20. In order to convince LaBarge that he was a successful trader, Santos gave him a document that Santos falsely claimed the PHLX had provided to him. This document, which purportedly detailed Santos's trading activity over an unspecified time, contained the names of well-known brokerage firms, as well the name of a "brokerage" firm identified only as "PINP." Upon information and belief, Santos intended "PINP" to refer to PinPoint in an attempt to convince LaBarge that Santos operated a legitimate and successful brokerage firm that traded on the PHLX. Pinpoint, however, has never been a broker-dealer registered with either the Commission or any regulatory licensing authority.

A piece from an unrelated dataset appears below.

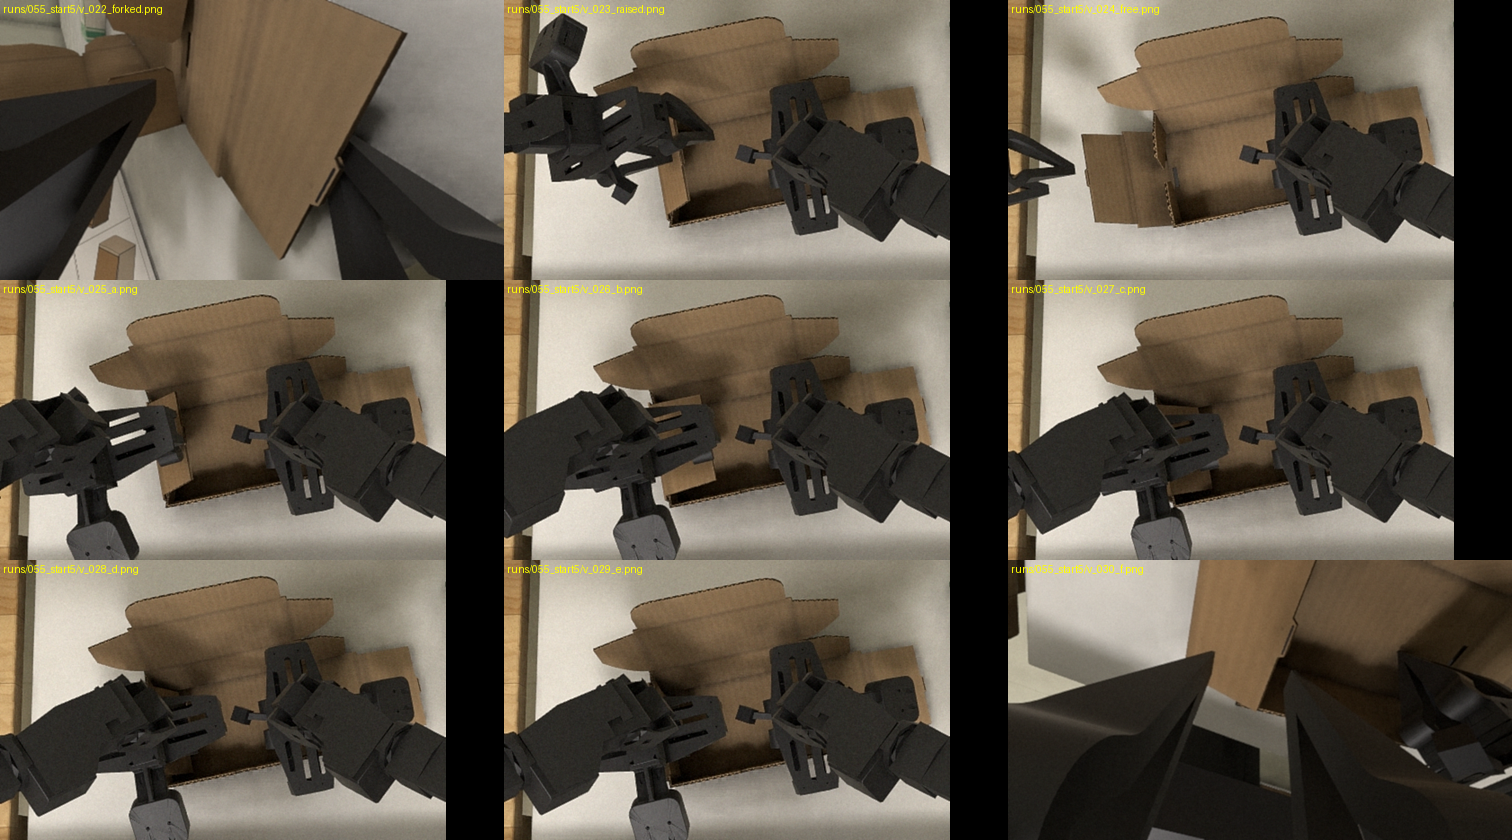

21. In July 1999, shortly after First Liberty terminated Santos's employment, LaBarge gave Santos an unspecified amount of money to conduct "short term stock trading" on his behalf.
22. On September 14, 1999, at Santos's direction, LaBarge wired $21,000 from his brokerage account to the Luxury Superstore bank account controlled by Santos. Santos falselyrepresented to LaBarge that he would invest this money in the stock market. In October 1999, LaBarge again gave Santos more than $20,000, purportedly to pay for stocks that Santos falsely represented had been purchased for LaBarge. However, none of the money that LaBarge gave Santos was used to purchase stocks or any other investment on LaBarge's behalf.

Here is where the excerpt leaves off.